ABCDEFGHIJ0123456789

cluster <chr>	count_member <chr>	percent_member <chr>	frequency <chr>
5	695	20.19%	6.9
3	649	18.85%	5.5
7	637	18.50%	7.1
8	419	12.17%	4.0
4	366	10.63%	6.6
1	329	9.56%	3.6
6	228	6.62%	2.8
2	120	3.49%	6.6

Based on the product preference, we can identify several segments that buy certain product line. These 3 clusters has almost similar LRFMP metrics but differ in their product preference:

Cluster 2: Buy Other Product: This small segment is the only segment that has significant number of customers who purchased Other product line.
Cluster 4 : Buy Mountain: This segment of customer buy has significant number of customers who purchased Mountain product line.
Cluster 7 : Buy Touring: This segment of customer buy has significant number of customers who purchased Touring product line.

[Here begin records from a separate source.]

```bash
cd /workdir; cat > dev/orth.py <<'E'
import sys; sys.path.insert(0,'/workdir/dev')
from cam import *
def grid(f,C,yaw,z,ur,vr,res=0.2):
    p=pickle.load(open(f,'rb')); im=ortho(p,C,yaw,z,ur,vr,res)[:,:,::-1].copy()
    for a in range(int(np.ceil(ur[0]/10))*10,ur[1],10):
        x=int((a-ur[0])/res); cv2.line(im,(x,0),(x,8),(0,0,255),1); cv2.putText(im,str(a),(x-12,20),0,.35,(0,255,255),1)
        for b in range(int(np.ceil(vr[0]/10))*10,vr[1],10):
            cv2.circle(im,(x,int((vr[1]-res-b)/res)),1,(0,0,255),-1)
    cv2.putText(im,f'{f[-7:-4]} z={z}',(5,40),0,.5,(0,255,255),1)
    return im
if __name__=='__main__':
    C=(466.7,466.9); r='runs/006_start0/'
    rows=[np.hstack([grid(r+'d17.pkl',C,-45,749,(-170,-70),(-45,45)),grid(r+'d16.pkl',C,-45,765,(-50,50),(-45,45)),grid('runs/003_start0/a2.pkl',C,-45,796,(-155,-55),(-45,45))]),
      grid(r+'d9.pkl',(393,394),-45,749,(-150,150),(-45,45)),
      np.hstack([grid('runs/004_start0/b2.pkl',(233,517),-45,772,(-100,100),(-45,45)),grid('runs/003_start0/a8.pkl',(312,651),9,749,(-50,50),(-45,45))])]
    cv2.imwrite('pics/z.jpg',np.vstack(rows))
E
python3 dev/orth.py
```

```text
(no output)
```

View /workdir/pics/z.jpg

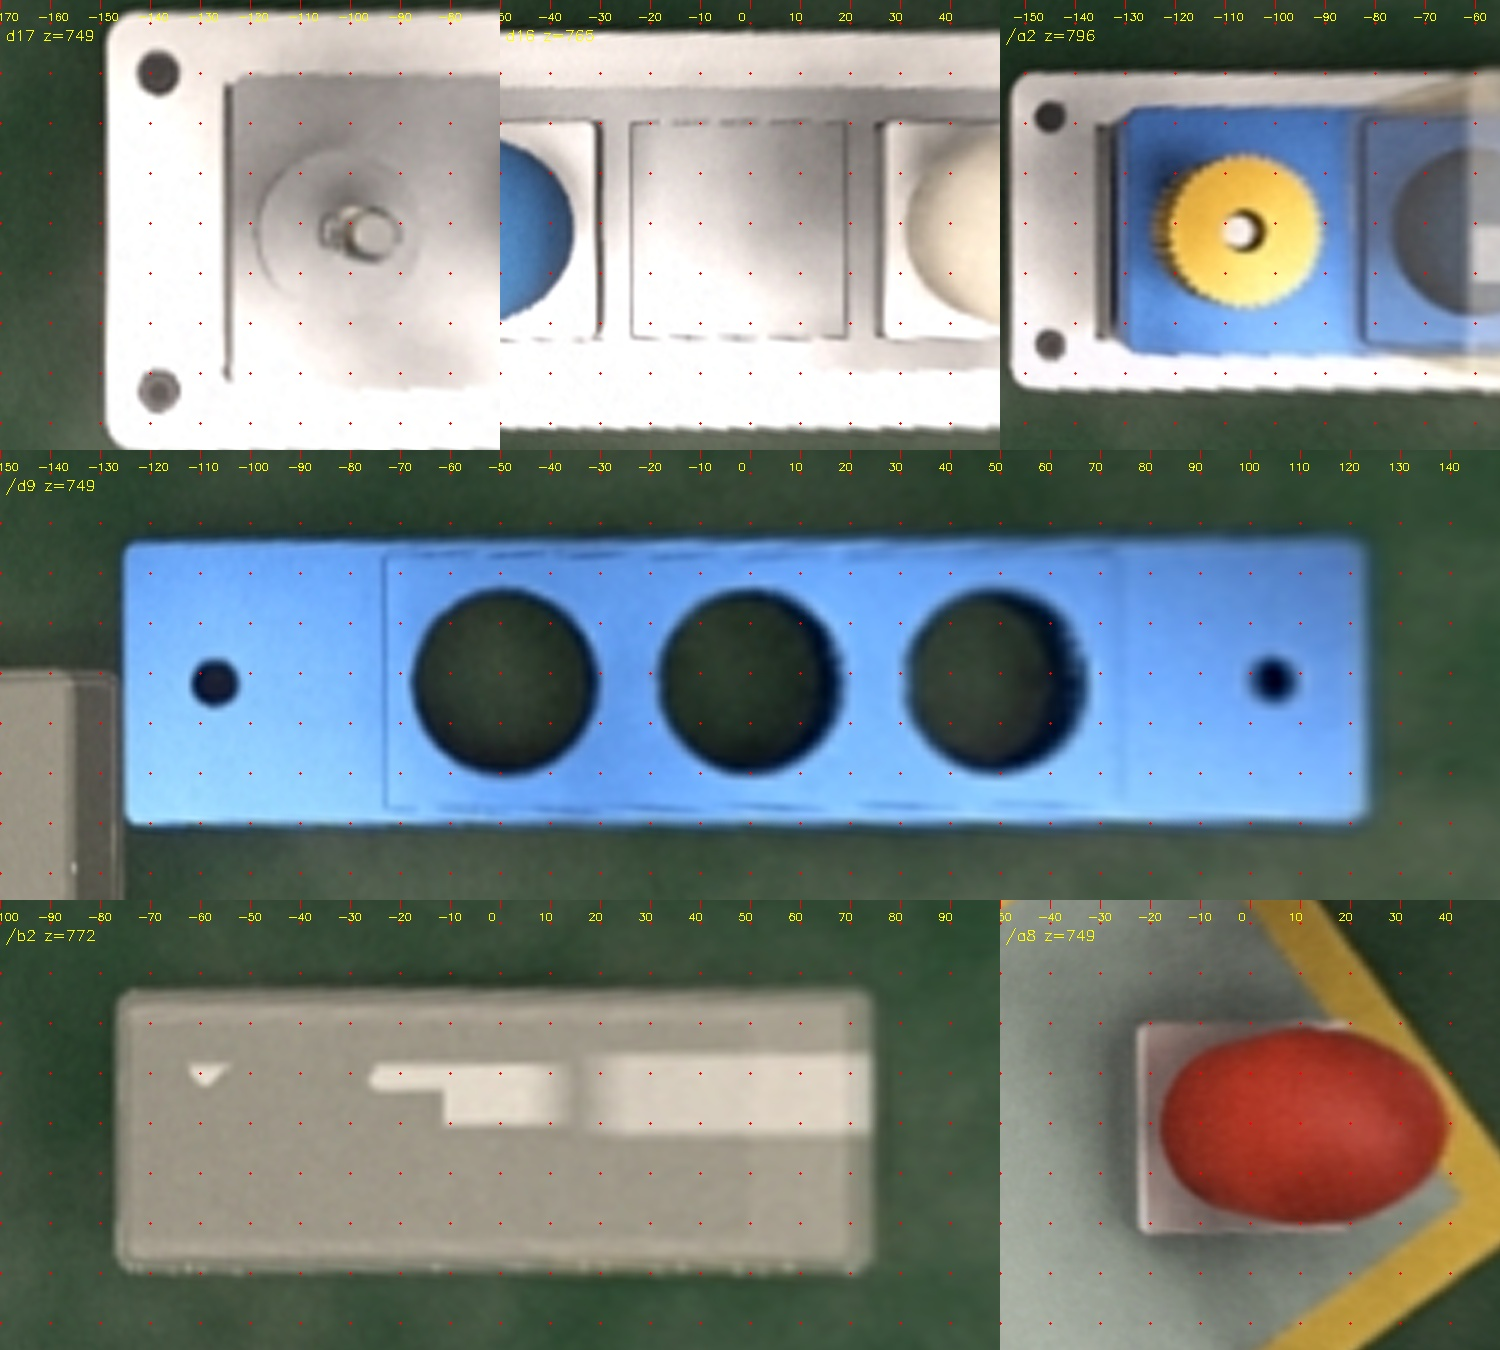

The above clusters has similar LRFMP model with the Cluster 5: Most Loyal with the only difference is that cluster 5 doesn’t particulary has high number of customer who buy product line other than Road and Standard. We can also oberserve that Cluster 3: Low End Buyer tends to buy Road and Standard product line with lower price compared to other segments. The segment Cluster 1: Hibernating is still observed, with customers who on average has last recent visit around 5 months ago based on their Recency value and we see that they also tends to buy Road and Standard product line with lower price compared to other segments.

Visualize Cluster

Let’s try to visualize the cluster. We can see that most of the clusters are still overlapping since the PC1 and PC2 only provide around 40% of information so the plot is not very informative.

Code

autoplot(k_clust, 
         data = df_scaled_clean_2, 
         colour = 'cluster', 
         size = 2, 
         alpha = 0.5,
         loadings = T, 
         loadings.label = T, 
         loadings.label.size = 4
         ) +
  theme_minimal()

Conclusion

We have learned how to identify retail customers using K-Means clustering algorithm using the LRFMP model and the customer’s product purchases. Using the LRFMP model we can identify that we have a very loyal customers with high frequency of visit and also some customers who hasn’t visit our store in a quite long time. By intregrating the LRFMP model and the customer’s product purchases, we can identify customers in a more detailed segment, especially for their product preferences. This will be important for the marketing and the business as a whole since we can target specific customer based on their preference, thus giving them more personalized promotion and offers.